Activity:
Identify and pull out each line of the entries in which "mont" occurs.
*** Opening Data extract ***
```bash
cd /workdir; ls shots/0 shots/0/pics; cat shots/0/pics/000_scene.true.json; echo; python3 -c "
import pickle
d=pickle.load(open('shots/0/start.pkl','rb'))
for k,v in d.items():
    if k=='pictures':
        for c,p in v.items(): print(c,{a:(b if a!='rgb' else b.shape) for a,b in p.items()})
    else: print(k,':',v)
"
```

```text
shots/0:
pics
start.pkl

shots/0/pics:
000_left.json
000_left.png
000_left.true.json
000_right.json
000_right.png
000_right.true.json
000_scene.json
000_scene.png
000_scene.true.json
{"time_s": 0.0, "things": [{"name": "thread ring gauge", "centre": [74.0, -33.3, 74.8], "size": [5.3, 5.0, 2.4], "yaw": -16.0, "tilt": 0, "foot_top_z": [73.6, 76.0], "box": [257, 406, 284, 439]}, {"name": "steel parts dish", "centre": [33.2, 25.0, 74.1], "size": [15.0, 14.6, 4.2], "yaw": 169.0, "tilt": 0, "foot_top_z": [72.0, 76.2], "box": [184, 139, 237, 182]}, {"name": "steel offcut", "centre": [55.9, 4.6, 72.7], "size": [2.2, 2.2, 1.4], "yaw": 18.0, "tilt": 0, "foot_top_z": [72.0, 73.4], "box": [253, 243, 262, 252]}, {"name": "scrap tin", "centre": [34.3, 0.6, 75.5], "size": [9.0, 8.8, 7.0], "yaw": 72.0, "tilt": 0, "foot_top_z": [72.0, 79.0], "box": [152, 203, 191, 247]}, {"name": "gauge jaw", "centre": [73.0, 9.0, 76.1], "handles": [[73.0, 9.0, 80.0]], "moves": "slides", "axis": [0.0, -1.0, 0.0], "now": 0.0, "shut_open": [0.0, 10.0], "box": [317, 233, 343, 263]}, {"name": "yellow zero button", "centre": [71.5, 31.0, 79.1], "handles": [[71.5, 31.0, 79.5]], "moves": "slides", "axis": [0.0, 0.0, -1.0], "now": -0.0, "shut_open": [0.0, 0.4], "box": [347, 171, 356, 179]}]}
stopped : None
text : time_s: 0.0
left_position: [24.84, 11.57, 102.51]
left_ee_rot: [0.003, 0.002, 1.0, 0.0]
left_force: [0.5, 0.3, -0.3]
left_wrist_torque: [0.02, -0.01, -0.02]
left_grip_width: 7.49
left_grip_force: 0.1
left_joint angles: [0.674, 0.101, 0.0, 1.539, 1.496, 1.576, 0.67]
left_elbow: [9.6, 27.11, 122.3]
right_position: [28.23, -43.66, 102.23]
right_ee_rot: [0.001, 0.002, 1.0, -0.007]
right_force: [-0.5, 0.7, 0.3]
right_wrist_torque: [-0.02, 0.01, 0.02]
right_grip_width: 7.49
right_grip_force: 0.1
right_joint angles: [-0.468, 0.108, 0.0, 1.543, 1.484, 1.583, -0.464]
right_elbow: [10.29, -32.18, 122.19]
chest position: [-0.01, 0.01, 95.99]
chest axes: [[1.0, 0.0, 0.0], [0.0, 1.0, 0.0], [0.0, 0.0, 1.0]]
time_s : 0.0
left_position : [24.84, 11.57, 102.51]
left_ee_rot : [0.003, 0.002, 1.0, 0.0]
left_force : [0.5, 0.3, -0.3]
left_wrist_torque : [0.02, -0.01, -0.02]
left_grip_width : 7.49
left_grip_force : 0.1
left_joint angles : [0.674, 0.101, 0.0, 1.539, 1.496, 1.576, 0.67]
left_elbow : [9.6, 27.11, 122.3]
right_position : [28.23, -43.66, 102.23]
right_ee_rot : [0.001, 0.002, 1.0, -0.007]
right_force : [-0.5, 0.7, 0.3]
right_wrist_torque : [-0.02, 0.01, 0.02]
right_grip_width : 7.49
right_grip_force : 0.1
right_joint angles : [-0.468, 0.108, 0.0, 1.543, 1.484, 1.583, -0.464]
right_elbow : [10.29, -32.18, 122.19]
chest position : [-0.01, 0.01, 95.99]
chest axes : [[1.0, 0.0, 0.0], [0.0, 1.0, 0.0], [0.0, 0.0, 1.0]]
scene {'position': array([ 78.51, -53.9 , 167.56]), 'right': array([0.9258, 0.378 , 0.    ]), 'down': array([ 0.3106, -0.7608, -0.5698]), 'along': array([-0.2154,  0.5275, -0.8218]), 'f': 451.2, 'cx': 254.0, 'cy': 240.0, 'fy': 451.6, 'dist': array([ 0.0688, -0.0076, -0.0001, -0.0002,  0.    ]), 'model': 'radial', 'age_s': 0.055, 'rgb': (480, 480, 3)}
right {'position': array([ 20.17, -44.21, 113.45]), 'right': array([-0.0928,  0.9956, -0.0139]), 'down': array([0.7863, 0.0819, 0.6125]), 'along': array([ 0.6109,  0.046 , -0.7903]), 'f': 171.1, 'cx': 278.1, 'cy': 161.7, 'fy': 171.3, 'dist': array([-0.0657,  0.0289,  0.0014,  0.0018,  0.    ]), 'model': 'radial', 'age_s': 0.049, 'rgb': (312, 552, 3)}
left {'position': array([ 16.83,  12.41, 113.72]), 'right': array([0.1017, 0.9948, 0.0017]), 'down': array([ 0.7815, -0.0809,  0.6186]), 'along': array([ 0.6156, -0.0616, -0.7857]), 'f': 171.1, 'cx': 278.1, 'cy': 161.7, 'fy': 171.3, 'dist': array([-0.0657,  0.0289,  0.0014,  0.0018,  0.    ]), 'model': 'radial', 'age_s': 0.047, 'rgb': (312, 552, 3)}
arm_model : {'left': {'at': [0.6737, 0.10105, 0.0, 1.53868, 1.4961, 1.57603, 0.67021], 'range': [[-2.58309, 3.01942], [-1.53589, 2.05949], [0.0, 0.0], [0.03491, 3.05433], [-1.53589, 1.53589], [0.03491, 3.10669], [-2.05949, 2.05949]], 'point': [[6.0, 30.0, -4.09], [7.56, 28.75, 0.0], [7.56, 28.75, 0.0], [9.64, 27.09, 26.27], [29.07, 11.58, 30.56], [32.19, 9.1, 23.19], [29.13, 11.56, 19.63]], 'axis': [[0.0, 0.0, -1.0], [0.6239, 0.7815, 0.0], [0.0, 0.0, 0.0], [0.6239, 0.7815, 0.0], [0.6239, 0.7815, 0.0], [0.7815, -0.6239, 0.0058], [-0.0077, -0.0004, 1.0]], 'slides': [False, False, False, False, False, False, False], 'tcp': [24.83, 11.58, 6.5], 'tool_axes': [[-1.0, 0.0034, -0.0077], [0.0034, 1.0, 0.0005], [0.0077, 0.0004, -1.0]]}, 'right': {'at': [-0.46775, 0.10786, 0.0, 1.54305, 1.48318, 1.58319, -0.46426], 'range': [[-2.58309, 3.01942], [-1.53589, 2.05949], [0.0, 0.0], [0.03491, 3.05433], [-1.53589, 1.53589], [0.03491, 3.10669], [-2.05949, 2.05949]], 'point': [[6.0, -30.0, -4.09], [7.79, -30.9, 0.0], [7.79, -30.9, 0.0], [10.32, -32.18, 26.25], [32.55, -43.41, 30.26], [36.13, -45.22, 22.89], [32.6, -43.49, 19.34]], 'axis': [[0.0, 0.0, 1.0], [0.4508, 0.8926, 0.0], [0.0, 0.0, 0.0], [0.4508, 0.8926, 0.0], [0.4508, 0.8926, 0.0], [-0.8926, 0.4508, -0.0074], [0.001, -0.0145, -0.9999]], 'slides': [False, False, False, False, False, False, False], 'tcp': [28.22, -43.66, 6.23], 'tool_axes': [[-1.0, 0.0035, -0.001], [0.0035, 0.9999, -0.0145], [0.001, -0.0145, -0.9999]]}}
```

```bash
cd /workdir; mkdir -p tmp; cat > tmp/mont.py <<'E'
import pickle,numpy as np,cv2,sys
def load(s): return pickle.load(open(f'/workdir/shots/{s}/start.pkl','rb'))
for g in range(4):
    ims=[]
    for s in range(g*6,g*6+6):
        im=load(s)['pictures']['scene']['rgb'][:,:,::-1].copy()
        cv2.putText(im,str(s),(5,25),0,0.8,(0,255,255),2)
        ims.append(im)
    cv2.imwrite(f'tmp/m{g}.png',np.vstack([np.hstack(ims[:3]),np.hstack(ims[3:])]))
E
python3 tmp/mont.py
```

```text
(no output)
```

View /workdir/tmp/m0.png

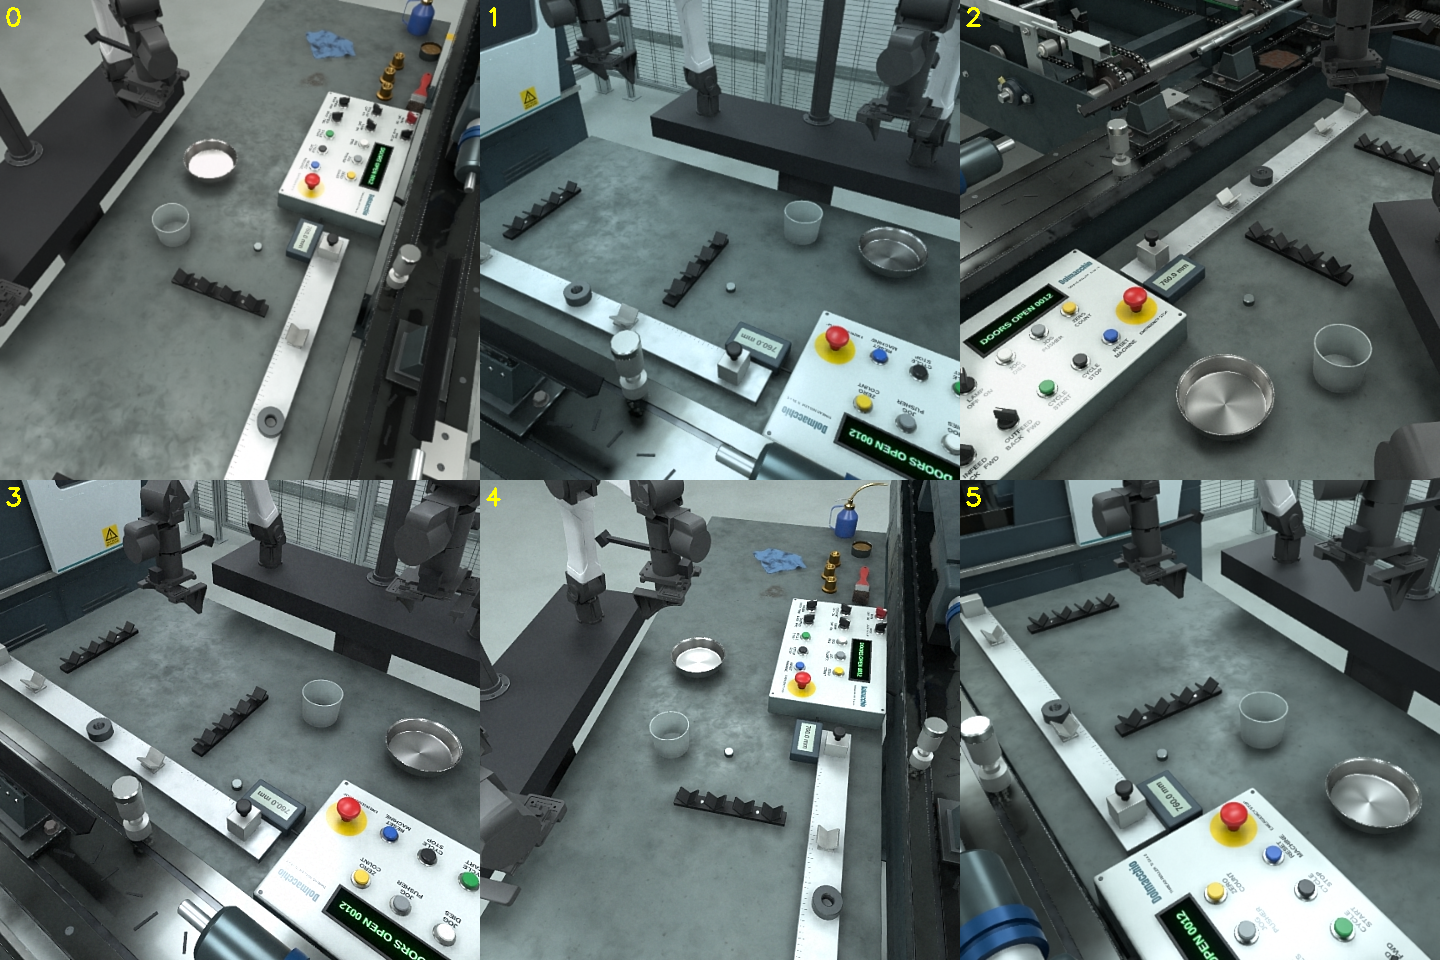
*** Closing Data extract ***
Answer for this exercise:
cd /workdir; mkdir -p tmp; cat > tmp/mont.py <<'E'
python3 tmp/mont.py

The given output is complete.